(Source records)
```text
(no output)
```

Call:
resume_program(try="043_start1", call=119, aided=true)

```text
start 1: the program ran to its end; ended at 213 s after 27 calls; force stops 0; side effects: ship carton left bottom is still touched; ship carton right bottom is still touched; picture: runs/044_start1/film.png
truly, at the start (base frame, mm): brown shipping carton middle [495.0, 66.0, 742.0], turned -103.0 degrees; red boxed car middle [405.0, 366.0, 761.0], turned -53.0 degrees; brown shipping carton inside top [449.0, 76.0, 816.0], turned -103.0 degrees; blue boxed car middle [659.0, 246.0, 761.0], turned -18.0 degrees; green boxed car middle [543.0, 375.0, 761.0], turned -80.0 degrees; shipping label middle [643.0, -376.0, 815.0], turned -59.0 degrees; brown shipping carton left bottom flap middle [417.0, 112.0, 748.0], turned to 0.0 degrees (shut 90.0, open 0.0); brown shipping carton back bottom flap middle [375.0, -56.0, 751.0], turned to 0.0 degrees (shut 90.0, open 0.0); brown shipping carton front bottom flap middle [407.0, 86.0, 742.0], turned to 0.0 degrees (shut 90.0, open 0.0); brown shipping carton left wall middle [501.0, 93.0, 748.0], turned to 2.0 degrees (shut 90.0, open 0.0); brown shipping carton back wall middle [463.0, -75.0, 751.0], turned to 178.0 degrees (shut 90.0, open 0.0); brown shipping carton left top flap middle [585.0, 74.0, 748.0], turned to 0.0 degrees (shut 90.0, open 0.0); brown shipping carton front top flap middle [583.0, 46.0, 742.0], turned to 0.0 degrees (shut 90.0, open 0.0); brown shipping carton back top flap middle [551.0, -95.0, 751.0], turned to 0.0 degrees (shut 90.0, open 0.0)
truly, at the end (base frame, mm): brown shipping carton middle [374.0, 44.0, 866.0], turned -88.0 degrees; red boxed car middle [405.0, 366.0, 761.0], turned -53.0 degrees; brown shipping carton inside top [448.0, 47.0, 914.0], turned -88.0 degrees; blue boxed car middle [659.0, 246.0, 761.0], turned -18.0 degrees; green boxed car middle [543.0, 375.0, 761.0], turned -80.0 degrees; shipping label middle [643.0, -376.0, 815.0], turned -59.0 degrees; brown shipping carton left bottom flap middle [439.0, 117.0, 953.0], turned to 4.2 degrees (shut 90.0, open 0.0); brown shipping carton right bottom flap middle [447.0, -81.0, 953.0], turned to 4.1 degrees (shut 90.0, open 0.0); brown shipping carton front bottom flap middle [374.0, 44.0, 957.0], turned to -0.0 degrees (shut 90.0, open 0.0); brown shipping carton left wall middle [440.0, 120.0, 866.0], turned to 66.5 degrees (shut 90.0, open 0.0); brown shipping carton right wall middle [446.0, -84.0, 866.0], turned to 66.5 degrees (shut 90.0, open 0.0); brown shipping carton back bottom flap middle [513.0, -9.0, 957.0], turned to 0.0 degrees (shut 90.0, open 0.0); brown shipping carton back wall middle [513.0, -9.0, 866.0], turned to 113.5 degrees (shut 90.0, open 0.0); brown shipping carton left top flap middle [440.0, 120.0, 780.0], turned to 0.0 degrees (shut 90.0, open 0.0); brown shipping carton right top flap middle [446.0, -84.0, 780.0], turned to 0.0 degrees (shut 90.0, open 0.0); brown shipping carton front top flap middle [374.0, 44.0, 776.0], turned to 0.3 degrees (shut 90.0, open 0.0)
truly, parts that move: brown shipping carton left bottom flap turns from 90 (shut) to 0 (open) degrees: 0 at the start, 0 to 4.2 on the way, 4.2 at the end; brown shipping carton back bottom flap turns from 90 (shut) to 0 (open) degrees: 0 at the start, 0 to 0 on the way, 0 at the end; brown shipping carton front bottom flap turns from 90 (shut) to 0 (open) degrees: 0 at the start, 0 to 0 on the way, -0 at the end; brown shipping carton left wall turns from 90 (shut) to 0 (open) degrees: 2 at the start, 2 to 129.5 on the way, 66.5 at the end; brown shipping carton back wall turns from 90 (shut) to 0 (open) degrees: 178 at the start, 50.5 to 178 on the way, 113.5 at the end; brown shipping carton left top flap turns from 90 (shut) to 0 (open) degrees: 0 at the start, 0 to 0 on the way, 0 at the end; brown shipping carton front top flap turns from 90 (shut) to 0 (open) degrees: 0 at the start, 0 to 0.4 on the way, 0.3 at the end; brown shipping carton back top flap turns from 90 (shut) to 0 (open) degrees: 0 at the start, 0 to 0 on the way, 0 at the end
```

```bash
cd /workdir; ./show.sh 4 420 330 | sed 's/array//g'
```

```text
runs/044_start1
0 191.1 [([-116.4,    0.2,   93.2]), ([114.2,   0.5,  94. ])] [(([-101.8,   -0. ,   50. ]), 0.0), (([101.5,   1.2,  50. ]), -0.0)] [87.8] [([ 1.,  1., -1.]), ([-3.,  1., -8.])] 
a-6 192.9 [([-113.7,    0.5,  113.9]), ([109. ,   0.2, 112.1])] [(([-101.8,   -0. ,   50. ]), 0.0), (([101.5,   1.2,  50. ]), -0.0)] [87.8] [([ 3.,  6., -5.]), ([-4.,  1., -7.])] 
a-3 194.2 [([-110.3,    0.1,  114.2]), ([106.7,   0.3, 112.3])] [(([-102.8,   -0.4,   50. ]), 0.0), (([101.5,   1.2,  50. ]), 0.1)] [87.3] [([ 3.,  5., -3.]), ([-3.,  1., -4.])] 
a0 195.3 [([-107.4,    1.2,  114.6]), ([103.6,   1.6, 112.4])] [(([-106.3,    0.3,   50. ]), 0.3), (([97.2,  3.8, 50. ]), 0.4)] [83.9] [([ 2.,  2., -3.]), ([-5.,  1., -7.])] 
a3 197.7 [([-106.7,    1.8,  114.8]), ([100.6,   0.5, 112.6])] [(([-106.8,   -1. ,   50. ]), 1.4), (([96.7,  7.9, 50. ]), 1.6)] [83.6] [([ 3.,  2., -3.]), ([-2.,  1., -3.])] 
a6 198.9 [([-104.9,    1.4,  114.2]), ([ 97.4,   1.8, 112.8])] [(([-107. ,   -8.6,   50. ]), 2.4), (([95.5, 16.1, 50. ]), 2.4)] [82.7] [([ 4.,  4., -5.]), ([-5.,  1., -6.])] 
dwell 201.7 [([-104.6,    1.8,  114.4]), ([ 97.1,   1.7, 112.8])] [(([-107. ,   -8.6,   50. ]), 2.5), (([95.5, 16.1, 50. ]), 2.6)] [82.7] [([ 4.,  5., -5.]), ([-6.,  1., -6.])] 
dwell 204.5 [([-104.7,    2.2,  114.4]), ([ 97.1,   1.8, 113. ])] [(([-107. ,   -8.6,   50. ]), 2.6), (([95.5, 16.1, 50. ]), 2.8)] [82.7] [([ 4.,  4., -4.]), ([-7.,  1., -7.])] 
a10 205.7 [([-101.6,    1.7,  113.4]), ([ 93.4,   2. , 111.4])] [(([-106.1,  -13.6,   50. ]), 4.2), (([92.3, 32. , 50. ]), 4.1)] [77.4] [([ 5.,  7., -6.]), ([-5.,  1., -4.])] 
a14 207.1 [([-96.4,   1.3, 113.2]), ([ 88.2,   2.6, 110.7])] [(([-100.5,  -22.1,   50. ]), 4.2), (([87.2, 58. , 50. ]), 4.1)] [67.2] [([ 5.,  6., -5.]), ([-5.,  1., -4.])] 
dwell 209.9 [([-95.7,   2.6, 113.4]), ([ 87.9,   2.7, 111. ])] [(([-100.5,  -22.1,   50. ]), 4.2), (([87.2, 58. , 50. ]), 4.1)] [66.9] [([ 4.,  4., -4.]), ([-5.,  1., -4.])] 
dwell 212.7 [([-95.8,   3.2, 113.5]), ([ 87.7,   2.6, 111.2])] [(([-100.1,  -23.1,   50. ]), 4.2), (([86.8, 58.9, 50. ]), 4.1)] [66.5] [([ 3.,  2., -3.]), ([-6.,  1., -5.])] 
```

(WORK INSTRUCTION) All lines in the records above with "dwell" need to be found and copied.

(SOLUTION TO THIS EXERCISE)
dwell 201.7 [([-104.6,    1.8,  114.4]), ([ 97.1,   1.7, 112.8])] [(([-107. ,   -8.6,   50. ]), 2.5), (([95.5, 16.1, 50. ]), 2.6)] [82.7] [([ 4.,  5., -5.]), ([-6.,  1., -6.])] 
dwell 204.5 [([-104.7,    2.2,  114.4]), ([ 97.1,   1.8, 113. ])] [(([-107. ,   -8.6,   50. ]), 2.6), (([95.5, 16.1, 50. ]), 2.8)] [82.7] [([ 4.,  4., -4.]), ([-7.,  1., -7.])] 
dwell 209.9 [([-95.7,   2.6, 113.4]), ([ 87.9,   2.7, 111. ])] [(([-100.5,  -22.1,   50. ]), 4.2), (([87.2, 58. , 50. ]), 4.1)] [66.9] [([ 4.,  4., -4.]), ([-5.,  1., -4.])] 
dwell 212.7 [([-95.8,   3.2, 113.5]), ([ 87.7,   2.6, 111.2])] [(([-100.1,  -23.1,   50. ]), 4.2), (([86.8, 58.9, 50. ]), 4.1)] [66.5] [([ 3.,  2., -3.]), ([-6.,  1., -5.])] 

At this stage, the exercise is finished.